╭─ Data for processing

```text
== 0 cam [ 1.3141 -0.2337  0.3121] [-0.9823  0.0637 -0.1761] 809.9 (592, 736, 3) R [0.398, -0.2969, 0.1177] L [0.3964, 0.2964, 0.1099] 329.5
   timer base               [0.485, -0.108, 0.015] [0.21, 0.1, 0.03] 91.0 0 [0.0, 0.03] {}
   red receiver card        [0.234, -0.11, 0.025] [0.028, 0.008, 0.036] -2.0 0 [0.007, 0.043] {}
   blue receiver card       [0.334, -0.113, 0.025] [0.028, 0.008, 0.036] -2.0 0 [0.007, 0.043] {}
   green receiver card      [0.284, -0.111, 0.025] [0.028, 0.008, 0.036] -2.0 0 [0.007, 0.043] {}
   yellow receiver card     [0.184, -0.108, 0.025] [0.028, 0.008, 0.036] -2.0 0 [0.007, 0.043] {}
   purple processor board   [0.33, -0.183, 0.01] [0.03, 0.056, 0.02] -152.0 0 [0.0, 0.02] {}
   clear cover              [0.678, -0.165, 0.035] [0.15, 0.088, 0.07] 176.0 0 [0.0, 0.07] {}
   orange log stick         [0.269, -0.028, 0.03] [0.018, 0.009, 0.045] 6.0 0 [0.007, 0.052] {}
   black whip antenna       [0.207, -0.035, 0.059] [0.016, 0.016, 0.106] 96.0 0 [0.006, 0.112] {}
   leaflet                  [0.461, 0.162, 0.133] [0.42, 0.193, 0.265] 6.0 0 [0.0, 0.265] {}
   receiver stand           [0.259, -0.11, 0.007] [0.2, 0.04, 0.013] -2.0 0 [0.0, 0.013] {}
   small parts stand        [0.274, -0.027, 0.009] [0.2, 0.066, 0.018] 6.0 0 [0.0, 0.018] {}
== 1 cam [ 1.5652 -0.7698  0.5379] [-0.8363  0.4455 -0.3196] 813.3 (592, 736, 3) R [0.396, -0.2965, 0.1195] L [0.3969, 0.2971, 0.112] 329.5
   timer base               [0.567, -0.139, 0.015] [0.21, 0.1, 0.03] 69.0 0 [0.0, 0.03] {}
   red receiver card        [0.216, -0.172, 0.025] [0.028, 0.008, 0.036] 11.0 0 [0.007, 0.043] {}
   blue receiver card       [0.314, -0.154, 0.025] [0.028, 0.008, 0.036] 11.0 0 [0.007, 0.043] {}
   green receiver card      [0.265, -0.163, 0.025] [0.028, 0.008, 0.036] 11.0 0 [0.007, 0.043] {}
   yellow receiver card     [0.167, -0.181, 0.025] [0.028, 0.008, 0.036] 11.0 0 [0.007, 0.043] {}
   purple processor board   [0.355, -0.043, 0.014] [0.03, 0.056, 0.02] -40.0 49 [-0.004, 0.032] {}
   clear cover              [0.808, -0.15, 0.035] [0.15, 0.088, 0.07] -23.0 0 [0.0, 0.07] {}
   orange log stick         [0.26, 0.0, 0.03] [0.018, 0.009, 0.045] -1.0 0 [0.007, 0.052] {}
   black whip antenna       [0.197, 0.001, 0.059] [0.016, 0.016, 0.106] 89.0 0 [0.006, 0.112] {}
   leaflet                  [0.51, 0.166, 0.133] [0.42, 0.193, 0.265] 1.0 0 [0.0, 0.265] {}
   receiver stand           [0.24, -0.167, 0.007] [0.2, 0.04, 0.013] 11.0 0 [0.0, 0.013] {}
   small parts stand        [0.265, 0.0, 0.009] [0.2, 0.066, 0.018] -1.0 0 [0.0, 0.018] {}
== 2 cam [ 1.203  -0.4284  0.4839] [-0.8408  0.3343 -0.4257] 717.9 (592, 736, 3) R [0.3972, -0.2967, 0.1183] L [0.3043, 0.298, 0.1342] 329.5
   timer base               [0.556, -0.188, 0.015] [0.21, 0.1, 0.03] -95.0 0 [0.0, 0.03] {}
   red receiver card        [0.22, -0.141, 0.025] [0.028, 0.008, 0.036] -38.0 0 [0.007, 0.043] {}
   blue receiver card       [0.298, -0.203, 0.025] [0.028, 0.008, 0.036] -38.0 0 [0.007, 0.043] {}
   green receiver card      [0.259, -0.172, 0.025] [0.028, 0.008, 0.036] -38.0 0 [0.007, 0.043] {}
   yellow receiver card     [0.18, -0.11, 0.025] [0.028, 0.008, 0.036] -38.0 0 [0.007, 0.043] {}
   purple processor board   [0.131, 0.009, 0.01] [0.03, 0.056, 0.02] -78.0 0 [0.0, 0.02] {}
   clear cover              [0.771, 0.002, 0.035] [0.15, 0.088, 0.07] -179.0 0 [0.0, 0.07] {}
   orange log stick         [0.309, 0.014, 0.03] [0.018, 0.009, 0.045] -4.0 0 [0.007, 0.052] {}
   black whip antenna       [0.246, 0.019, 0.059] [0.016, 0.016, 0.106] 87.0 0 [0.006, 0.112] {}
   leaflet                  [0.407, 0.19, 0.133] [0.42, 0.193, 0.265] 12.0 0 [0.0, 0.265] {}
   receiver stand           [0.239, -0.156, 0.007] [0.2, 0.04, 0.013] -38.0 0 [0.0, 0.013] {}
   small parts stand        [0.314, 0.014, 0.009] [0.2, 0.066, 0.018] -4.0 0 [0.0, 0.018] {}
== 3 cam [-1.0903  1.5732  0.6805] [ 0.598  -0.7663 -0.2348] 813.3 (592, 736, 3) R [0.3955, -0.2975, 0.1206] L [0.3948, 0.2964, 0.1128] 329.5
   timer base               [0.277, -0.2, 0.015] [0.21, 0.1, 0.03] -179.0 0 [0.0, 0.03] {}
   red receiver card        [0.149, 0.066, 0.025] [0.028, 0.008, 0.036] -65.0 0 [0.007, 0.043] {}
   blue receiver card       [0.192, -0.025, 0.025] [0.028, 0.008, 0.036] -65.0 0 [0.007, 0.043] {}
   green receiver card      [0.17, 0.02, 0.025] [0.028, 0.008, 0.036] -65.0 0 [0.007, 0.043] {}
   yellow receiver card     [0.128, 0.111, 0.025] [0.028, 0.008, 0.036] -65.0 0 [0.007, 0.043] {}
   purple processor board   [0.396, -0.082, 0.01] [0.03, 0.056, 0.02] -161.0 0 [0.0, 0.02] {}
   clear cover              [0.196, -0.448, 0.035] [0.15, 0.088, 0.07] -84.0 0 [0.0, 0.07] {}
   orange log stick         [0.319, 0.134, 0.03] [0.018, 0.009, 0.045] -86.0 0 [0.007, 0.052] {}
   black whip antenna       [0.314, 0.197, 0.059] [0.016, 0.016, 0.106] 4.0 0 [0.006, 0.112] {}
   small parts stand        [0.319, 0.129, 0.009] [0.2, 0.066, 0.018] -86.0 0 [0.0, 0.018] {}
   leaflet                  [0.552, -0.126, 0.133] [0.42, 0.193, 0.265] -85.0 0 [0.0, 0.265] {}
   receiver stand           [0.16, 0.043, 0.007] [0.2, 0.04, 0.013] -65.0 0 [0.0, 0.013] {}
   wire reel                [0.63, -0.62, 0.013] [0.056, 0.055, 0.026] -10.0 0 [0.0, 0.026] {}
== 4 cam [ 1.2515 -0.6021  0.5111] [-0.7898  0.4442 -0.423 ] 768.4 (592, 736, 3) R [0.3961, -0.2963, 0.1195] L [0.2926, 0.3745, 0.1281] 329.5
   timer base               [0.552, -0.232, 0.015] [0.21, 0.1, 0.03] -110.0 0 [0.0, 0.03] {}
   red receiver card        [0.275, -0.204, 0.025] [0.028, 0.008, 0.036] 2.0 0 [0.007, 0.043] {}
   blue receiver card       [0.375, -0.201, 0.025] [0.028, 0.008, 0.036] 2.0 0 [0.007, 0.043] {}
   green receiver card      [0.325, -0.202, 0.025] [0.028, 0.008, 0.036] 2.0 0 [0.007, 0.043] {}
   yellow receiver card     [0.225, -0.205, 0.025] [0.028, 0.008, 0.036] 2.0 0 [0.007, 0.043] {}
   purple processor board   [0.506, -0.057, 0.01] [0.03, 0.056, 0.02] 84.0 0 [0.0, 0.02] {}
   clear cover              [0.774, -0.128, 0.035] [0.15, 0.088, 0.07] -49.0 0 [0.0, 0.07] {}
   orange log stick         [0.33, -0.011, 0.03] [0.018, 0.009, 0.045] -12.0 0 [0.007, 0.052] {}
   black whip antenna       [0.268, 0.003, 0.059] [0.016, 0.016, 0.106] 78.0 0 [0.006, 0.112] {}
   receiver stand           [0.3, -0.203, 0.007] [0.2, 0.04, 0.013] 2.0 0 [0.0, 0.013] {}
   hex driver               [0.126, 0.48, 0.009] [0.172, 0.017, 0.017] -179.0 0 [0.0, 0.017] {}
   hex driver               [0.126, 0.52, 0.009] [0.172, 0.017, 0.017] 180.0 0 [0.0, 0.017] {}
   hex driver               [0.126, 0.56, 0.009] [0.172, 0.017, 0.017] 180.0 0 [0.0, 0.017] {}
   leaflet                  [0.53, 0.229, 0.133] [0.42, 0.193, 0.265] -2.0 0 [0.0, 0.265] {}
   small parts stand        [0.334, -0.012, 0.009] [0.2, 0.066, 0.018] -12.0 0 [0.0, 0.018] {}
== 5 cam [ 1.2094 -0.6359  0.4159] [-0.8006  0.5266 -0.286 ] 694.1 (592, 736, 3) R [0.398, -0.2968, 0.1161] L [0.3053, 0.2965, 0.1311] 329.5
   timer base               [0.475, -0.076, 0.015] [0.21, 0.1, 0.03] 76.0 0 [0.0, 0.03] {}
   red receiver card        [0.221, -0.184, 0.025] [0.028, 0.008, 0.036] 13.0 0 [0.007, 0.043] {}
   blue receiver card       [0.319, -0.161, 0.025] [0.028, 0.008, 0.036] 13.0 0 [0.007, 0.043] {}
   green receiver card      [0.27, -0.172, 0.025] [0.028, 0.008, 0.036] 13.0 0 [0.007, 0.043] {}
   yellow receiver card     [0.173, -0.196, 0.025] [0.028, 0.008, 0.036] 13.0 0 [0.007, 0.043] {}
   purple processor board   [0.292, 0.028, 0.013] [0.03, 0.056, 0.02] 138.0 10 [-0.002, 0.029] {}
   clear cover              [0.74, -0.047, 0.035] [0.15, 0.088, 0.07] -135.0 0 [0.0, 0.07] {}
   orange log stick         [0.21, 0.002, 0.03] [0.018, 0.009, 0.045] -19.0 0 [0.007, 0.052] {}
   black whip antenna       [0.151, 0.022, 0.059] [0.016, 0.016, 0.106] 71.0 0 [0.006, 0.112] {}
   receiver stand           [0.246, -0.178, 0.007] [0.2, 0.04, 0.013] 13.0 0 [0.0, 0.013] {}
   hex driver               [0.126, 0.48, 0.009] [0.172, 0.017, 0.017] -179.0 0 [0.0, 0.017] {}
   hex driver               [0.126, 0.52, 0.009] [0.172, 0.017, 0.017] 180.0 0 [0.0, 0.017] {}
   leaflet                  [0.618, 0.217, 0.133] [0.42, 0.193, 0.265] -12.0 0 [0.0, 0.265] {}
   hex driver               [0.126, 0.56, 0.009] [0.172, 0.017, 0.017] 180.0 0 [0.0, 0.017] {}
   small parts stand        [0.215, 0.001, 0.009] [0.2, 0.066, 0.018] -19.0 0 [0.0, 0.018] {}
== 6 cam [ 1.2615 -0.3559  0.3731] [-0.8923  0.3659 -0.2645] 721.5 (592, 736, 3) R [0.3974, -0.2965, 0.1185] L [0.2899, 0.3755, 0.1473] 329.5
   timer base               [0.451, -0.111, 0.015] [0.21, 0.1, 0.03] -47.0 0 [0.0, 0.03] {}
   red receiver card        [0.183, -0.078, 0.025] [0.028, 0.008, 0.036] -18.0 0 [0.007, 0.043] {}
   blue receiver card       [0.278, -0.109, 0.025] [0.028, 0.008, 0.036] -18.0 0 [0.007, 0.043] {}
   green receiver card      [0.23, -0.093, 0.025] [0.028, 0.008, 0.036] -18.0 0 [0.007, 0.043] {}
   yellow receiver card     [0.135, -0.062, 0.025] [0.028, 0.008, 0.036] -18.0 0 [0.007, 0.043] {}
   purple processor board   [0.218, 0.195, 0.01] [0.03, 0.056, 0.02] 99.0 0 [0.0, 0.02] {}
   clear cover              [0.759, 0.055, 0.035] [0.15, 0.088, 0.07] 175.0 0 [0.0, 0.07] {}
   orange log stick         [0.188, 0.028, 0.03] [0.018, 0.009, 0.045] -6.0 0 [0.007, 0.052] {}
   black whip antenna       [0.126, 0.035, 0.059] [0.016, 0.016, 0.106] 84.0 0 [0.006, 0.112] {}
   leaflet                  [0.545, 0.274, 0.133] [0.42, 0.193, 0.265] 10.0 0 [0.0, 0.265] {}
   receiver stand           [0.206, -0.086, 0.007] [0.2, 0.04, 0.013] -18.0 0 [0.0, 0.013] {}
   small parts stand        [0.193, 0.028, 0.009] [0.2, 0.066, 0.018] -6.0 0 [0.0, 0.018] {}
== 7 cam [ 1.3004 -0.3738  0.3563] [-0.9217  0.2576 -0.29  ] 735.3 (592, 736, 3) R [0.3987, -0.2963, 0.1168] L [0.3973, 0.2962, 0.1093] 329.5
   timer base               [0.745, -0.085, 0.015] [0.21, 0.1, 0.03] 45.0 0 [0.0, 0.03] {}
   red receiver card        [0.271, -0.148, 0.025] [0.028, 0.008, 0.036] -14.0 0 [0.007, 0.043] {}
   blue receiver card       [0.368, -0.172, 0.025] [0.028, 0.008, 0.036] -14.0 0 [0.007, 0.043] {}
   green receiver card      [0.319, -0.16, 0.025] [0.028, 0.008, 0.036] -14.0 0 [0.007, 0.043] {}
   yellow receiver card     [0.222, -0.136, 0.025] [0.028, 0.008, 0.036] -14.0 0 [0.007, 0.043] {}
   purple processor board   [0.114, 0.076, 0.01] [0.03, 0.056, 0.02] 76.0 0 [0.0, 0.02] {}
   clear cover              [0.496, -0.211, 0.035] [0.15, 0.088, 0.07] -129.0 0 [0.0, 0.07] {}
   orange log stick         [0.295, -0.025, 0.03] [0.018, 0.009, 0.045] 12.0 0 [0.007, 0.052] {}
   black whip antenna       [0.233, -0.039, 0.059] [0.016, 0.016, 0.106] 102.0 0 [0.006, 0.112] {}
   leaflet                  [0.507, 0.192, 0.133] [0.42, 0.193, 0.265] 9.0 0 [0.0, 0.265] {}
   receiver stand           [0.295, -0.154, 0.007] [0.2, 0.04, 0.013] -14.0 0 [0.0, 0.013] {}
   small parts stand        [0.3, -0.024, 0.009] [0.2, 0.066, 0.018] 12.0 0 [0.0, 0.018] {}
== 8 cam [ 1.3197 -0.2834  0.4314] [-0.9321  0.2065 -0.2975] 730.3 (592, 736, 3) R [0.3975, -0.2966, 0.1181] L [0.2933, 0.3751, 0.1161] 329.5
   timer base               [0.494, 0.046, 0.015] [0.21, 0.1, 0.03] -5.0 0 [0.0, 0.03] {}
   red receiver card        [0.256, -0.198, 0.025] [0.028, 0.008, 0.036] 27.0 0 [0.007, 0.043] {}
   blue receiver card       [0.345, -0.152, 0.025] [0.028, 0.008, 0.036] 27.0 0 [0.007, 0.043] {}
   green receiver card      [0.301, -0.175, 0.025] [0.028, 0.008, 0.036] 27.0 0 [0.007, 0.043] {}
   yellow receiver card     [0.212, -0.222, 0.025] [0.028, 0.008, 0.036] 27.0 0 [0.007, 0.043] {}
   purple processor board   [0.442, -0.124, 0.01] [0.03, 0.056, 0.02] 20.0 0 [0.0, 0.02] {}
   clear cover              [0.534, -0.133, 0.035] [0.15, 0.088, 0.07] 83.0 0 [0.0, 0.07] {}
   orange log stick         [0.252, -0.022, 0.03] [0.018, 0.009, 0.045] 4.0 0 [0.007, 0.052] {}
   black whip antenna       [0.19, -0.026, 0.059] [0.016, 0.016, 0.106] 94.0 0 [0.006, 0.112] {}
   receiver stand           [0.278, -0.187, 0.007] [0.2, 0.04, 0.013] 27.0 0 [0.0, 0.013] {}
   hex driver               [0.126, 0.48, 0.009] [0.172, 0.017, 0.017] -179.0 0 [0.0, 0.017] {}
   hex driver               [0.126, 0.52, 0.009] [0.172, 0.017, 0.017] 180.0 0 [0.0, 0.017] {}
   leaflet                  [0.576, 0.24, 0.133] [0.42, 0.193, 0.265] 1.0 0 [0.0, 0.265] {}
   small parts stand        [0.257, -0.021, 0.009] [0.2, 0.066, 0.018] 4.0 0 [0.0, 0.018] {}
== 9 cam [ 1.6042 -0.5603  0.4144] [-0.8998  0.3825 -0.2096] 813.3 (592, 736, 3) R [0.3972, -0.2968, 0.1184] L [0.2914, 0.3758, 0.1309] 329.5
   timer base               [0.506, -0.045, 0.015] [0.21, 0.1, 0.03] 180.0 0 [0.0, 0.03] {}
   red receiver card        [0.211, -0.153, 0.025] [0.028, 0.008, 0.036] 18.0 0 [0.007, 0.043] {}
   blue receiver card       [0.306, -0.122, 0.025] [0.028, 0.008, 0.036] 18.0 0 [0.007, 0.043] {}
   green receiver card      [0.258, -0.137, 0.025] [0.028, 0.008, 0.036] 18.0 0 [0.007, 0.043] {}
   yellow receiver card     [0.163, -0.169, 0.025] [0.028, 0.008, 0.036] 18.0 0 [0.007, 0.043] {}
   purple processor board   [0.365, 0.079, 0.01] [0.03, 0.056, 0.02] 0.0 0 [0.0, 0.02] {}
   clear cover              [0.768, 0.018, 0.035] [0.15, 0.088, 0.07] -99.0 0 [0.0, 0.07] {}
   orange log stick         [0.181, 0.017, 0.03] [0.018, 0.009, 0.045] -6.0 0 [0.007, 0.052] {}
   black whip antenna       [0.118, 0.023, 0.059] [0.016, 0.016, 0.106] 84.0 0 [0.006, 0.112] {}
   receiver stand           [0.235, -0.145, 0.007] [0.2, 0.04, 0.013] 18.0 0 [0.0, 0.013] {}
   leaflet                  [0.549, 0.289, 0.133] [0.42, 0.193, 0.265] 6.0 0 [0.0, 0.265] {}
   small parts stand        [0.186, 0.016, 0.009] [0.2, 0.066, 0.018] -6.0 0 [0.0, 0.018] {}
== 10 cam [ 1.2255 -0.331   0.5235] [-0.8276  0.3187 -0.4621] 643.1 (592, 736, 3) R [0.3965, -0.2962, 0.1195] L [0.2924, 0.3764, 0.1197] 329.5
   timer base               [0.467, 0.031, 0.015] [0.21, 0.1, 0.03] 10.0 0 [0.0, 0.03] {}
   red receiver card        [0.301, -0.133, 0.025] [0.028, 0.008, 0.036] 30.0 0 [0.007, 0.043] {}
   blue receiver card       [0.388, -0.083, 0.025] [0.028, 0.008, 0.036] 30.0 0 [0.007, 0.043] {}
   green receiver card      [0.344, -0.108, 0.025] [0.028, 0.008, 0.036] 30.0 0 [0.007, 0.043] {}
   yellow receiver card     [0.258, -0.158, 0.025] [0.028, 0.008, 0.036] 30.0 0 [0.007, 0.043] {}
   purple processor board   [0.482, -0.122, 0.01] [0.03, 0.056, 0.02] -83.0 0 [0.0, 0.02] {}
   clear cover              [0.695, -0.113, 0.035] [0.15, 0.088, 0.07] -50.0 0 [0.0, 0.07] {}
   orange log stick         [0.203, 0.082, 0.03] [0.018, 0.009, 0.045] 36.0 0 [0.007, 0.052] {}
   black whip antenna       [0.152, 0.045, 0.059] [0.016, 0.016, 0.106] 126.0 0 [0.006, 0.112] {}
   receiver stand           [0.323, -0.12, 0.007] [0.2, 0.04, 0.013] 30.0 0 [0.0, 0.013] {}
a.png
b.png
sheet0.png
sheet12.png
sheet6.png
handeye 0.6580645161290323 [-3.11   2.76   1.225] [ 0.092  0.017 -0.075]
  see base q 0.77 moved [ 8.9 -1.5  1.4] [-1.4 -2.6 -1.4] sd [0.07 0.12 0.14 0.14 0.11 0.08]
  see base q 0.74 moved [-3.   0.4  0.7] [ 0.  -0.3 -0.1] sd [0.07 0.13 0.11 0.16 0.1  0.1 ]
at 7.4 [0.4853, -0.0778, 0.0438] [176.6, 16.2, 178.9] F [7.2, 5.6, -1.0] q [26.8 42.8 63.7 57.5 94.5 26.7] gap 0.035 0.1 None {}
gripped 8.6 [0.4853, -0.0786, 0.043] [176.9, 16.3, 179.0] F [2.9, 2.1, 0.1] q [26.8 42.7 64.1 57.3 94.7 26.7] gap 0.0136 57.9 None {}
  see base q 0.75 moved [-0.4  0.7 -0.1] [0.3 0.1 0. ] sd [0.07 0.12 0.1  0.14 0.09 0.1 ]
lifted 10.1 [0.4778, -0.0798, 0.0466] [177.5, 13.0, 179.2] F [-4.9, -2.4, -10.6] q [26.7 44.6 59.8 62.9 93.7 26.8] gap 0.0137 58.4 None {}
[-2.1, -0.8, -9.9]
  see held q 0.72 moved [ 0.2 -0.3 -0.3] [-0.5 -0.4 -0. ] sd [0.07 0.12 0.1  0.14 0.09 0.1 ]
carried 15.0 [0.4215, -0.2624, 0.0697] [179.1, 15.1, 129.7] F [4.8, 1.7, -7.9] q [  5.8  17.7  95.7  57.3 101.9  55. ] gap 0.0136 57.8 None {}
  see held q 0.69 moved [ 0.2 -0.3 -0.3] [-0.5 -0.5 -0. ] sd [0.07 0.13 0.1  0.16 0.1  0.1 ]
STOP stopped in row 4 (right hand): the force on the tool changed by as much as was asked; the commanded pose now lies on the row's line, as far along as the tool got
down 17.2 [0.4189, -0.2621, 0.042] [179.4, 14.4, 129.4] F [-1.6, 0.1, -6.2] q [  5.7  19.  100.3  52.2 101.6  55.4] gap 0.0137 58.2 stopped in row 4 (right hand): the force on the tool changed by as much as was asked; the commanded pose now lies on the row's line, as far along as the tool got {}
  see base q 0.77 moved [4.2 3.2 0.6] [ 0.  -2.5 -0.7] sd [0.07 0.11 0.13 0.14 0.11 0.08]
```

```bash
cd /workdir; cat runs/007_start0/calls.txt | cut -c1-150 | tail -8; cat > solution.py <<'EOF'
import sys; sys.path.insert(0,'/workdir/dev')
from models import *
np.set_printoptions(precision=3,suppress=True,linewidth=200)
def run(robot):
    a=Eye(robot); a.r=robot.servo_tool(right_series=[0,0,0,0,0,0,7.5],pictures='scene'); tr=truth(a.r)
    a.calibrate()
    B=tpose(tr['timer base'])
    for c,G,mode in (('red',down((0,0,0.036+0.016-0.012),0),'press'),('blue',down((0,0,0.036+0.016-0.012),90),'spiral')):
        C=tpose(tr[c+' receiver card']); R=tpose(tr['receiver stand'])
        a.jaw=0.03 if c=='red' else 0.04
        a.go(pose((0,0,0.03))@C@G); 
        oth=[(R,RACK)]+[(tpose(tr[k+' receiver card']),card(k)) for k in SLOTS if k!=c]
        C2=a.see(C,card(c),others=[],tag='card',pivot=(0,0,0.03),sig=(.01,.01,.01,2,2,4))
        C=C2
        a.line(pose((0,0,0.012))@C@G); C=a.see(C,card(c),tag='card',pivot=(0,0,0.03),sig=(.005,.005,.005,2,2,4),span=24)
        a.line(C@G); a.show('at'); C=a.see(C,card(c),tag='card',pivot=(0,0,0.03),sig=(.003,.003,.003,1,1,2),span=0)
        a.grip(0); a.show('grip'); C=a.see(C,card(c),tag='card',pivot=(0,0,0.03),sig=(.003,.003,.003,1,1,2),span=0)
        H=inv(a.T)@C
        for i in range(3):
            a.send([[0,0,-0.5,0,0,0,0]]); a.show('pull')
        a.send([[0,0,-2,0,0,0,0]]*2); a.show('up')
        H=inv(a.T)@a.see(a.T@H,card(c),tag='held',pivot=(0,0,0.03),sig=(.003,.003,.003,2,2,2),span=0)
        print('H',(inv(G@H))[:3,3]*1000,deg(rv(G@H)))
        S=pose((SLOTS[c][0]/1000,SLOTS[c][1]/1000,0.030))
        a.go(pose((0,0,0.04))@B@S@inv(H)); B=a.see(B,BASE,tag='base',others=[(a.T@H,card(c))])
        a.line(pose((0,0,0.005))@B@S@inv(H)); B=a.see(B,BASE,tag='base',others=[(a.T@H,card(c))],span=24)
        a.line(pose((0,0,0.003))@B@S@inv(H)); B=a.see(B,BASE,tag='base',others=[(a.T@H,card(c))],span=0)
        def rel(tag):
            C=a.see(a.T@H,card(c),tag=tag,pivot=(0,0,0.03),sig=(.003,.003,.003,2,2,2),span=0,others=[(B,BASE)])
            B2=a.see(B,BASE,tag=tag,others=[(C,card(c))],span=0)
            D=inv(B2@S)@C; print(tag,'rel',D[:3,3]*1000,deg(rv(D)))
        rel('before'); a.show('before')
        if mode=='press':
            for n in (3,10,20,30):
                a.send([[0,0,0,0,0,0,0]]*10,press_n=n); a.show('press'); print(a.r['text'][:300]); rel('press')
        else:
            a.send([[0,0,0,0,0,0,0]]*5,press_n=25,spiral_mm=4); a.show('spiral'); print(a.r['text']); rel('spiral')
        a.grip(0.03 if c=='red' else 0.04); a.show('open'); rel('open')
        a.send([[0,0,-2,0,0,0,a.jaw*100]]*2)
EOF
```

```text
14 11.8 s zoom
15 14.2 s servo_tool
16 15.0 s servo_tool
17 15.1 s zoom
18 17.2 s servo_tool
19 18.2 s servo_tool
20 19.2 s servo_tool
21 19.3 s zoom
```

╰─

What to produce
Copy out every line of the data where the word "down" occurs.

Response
down 17.2 [0.4189, -0.2621, 0.042] [179.4, 14.4, 129.4] F [-1.6, 0.1, -6.2] q [  5.7  19.  100.3  52.2 101.6  55.4] gap 0.0137 58.2 stopped in row 4 (right hand): the force on the tool changed by as much as was asked; the commanded pose now lies on the row's line, as far along as the tool got {}
    for c,G,mode in (('red',down((0,0,0.036+0.016-0.012),0),'press'),('blue',down((0,0,0.036+0.016-0.012),90),'spiral')):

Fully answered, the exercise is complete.